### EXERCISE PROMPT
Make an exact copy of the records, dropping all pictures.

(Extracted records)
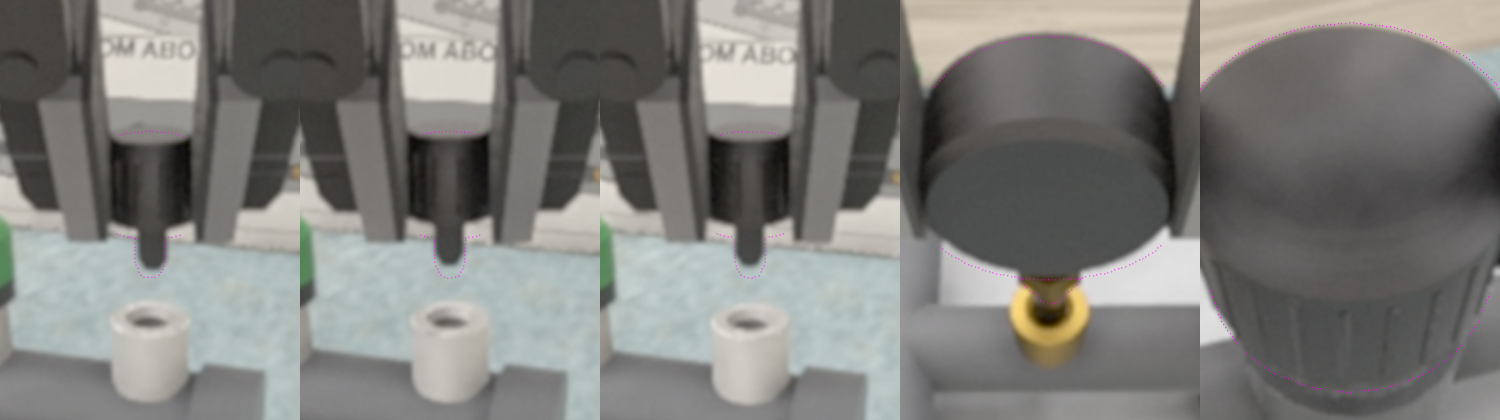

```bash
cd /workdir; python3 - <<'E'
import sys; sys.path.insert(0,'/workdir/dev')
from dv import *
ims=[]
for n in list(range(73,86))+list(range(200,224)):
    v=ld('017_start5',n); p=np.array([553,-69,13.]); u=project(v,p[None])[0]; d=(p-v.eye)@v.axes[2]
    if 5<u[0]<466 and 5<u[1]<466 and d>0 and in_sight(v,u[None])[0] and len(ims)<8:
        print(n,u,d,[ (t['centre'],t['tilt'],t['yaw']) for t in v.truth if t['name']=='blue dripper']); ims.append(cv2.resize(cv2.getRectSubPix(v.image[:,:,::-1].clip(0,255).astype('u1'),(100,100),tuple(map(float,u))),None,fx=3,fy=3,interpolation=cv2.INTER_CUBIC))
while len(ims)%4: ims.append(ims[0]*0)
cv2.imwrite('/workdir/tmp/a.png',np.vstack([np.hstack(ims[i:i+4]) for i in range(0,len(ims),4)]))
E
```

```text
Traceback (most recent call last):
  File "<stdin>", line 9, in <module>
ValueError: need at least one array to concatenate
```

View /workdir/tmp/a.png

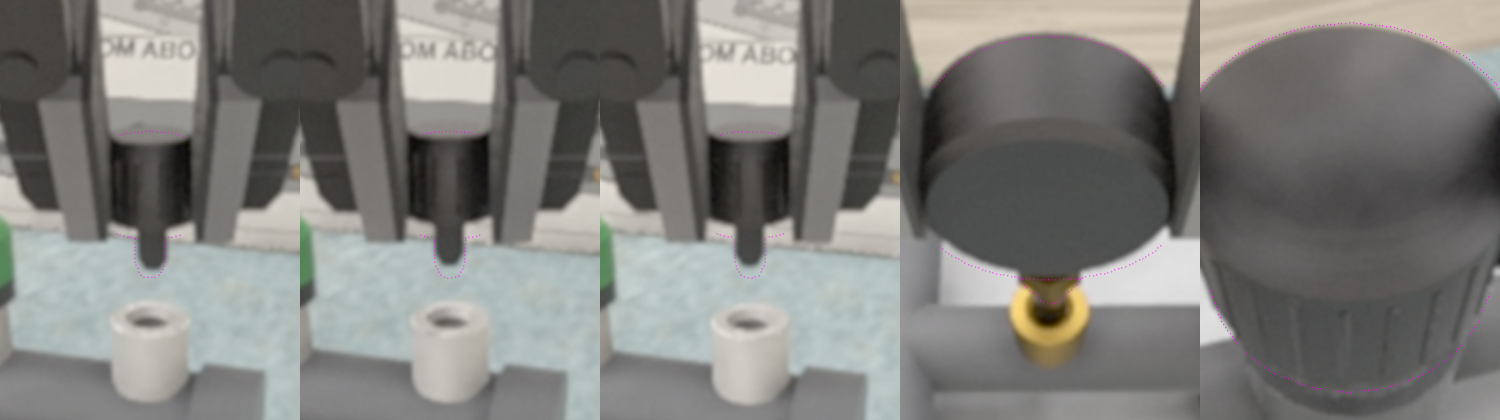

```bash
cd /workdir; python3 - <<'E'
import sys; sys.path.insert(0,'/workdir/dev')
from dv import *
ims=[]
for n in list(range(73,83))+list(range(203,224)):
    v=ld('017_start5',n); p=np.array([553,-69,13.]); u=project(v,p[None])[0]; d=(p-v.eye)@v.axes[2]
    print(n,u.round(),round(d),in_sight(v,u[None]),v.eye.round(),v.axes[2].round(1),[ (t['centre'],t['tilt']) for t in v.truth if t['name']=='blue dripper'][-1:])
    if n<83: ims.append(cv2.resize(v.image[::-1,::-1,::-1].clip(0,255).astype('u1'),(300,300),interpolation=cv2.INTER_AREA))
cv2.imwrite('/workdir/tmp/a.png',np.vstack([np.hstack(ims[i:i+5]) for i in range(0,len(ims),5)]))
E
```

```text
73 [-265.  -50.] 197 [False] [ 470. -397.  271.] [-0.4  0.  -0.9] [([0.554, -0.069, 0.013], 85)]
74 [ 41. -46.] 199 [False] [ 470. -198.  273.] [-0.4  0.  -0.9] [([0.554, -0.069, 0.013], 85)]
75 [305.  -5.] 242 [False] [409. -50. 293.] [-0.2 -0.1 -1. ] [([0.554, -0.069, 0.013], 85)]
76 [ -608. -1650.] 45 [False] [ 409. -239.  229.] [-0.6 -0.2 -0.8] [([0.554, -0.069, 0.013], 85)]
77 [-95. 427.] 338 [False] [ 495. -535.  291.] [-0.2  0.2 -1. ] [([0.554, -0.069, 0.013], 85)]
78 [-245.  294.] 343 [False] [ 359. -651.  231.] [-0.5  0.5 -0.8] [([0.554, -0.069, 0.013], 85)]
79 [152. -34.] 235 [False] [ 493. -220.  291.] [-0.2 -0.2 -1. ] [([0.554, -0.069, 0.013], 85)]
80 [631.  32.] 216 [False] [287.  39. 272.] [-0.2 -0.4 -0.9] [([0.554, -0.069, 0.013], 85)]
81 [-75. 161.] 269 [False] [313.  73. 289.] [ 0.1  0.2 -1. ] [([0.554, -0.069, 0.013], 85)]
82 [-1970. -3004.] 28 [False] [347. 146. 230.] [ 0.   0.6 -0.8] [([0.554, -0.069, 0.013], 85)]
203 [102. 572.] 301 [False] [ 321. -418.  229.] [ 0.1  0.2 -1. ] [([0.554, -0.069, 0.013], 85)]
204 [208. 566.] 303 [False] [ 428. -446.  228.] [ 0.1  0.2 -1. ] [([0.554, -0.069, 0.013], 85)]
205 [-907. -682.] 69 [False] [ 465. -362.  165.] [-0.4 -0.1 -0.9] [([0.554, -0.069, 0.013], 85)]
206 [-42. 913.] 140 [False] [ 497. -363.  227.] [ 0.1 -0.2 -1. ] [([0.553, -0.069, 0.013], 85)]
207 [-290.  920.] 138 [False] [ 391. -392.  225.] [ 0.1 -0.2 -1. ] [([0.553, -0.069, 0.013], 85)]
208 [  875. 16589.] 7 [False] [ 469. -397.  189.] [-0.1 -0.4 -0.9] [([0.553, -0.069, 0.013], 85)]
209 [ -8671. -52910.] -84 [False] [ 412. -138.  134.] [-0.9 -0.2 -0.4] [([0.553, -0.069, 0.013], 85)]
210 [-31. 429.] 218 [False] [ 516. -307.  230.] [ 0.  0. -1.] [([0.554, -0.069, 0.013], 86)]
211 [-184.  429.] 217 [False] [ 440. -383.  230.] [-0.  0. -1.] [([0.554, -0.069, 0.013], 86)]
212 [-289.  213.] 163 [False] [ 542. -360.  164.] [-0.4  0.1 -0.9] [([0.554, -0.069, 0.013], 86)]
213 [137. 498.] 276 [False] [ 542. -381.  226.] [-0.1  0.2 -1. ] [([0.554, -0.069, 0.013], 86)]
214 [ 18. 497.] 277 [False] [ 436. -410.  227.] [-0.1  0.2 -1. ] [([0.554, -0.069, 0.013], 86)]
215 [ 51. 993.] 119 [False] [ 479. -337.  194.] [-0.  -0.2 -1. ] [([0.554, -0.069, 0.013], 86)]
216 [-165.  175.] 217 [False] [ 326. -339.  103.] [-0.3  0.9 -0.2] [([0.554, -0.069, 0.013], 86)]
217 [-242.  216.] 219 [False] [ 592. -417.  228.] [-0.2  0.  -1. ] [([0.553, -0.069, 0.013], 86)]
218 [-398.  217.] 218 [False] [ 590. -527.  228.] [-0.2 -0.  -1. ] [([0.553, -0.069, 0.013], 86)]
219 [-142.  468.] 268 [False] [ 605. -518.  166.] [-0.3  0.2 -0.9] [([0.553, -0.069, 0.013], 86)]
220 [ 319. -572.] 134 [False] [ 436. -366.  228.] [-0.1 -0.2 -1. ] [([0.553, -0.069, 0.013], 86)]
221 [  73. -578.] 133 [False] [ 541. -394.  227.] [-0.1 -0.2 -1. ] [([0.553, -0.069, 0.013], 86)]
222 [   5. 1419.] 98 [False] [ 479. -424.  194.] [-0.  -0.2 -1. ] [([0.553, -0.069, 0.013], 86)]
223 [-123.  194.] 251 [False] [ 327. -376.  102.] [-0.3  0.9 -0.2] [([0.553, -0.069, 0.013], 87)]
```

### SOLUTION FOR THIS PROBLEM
```bash
cd /workdir; python3 - <<'E'
import sys; sys.path.insert(0,'/workdir/dev')
from dv import *
ims=[]
for n in list(range(73,86))+list(range(200,224)):
    v=ld('017_start5',n); p=np.array([553,-69,13.]); u=project(v,p[None])[0]; d=(p-v.eye)@v.axes[2]
    if 5<u[0]<466 and 5<u[1]<466 and d>0 and in_sight(v,u[None])[0] and len(ims)<8:
        print(n,u,d,[ (t['centre'],t['tilt'],t['yaw']) for t in v.truth if t['name']=='blue dripper']); ims.append(cv2.resize(cv2.getRectSubPix(v.image[:,:,::-1].clip(0,255).astype('u1'),(100,100),tuple(map(float,u))),None,fx=3,fy=3,interpolation=cv2.INTER_CUBIC))
while len(ims)%4: ims.append(ims[0]*0)
cv2.imwrite('/workdir/tmp/a.png',np.vstack([np.hstack(ims[i:i+4]) for i in range(0,len(ims),4)]))
E
```

```text
Traceback (most recent call last):
  File "<stdin>", line 9, in <module>
ValueError: need at least one array to concatenate
```

View /workdir/tmp/a.png


```bash
cd /workdir; python3 - <<'E'
import sys; sys.path.insert(0,'/workdir/dev')
from dv import *
ims=[]
for n in list(range(73,83))+list(range(203,224)):
    v=ld('017_start5',n); p=np.array([553,-69,13.]); u=project(v,p[None])[0]; d=(p-v.eye)@v.axes[2]
    print(n,u.round(),round(d),in_sight(v,u[None]),v.eye.round(),v.axes[2].round(1),[ (t['centre'],t['tilt']) for t in v.truth if t['name']=='blue dripper'][-1:])
    if n<83: ims.append(cv2.resize(v.image[::-1,::-1,::-1].clip(0,255).astype('u1'),(300,300),interpolation=cv2.INTER_AREA))
cv2.imwrite('/workdir/tmp/a.png',np.vstack([np.hstack(ims[i:i+5]) for i in range(0,len(ims),5)]))
E
```

```text
73 [-265.  -50.] 197 [False] [ 470. -397.  271.] [-0.4  0.  -0.9] [([0.554, -0.069, 0.013], 85)]
74 [ 41. -46.] 199 [False] [ 470. -198.  273.] [-0.4  0.  -0.9] [([0.554, -0.069, 0.013], 85)]
75 [305.  -5.] 242 [False] [409. -50. 293.] [-0.2 -0.1 -1. ] [([0.554, -0.069, 0.013], 85)]
76 [ -608. -1650.] 45 [False] [ 409. -239.  229.] [-0.6 -0.2 -0.8] [([0.554, -0.069, 0.013], 85)]
77 [-95. 427.] 338 [False] [ 495. -535.  291.] [-0.2  0.2 -1. ] [([0.554, -0.069, 0.013], 85)]
78 [-245.  294.] 343 [False] [ 359. -651.  231.] [-0.5  0.5 -0.8] [([0.554, -0.069, 0.013], 85)]
79 [152. -34.] 235 [False] [ 493. -220.  291.] [-0.2 -0.2 -1. ] [([0.554, -0.069, 0.013], 85)]
80 [631.  32.] 216 [False] [287.  39. 272.] [-0.2 -0.4 -0.9] [([0.554, -0.069, 0.013], 85)]
81 [-75. 161.] 269 [False] [313.  73. 289.] [ 0.1  0.2 -1. ] [([0.554, -0.069, 0.013], 85)]
82 [-1970. -3004.] 28 [False] [347. 146. 230.] [ 0.   0.6 -0.8] [([0.554, -0.069, 0.013], 85)]
203 [102. 572.] 301 [False] [ 321. -418.  229.] [ 0.1  0.2 -1. ] [([0.554, -0.069, 0.013], 85)]
204 [208. 566.] 303 [False] [ 428. -446.  228.] [ 0.1  0.2 -1. ] [([0.554, -0.069, 0.013], 85)]
205 [-907. -682.] 69 [False] [ 465. -362.  165.] [-0.4 -0.1 -0.9] [([0.554, -0.069, 0.013], 85)]
206 [-42. 913.] 140 [False] [ 497. -363.  227.] [ 0.1 -0.2 -1. ] [([0.553, -0.069, 0.013], 85)]
207 [-290.  920.] 138 [False] [ 391. -392.  225.] [ 0.1 -0.2 -1. ] [([0.553, -0.069, 0.013], 85)]
208 [  875. 16589.] 7 [False] [ 469. -397.  189.] [-0.1 -0.4 -0.9] [([0.553, -0.069, 0.013], 85)]
209 [ -8671. -52910.] -84 [False] [ 412. -138.  134.] [-0.9 -0.2 -0.4] [([0.553, -0.069, 0.013], 85)]
210 [-31. 429.] 218 [False] [ 516. -307.  230.] [ 0.  0. -1.] [([0.554, -0.069, 0.013], 86)]
211 [-184.  429.] 217 [False] [ 440. -383.  230.] [-0.  0. -1.] [([0.554, -0.069, 0.013], 86)]
212 [-289.  213.] 163 [False] [ 542. -360.  164.] [-0.4  0.1 -0.9] [([0.554, -0.069, 0.013], 86)]
213 [137. 498.] 276 [False] [ 542. -381.  226.] [-0.1  0.2 -1. ] [([0.554, -0.069, 0.013], 86)]
214 [ 18. 497.] 277 [False] [ 436. -410.  227.] [-0.1  0.2 -1. ] [([0.554, -0.069, 0.013], 86)]
215 [ 51. 993.] 119 [False] [ 479. -337.  194.] [-0.  -0.2 -1. ] [([0.554, -0.069, 0.013], 86)]
216 [-165.  175.] 217 [False] [ 326. -339.  103.] [-0.3  0.9 -0.2] [([0.554, -0.069, 0.013], 86)]
217 [-242.  216.] 219 [False] [ 592. -417.  228.] [-0.2  0.  -1. ] [([0.553, -0.069, 0.013], 86)]
218 [-398.  217.] 218 [False] [ 590. -527.  228.] [-0.2 -0.  -1. ] [([0.553, -0.069, 0.013], 86)]
219 [-142.  468.] 268 [False] [ 605. -518.  166.] [-0.3  0.2 -0.9] [([0.553, -0.069, 0.013], 86)]
220 [ 319. -572.] 134 [False] [ 436. -366.  228.] [-0.1 -0.2 -1. ] [([0.553, -0.069, 0.013], 86)]
221 [  73. -578.] 133 [False] [ 541. -394.  227.] [-0.1 -0.2 -1. ] [([0.553, -0.069, 0.013], 86)]
222 [   5. 1419.] 98 [False] [ 479. -424.  194.] [-0.  -0.2 -1. ] [([0.553, -0.069, 0.013], 86)]
223 [-123.  194.] 251 [False] [ 327. -376.  102.] [-0.3  0.9 -0.2] [([0.553, -0.069, 0.013], 87)]
```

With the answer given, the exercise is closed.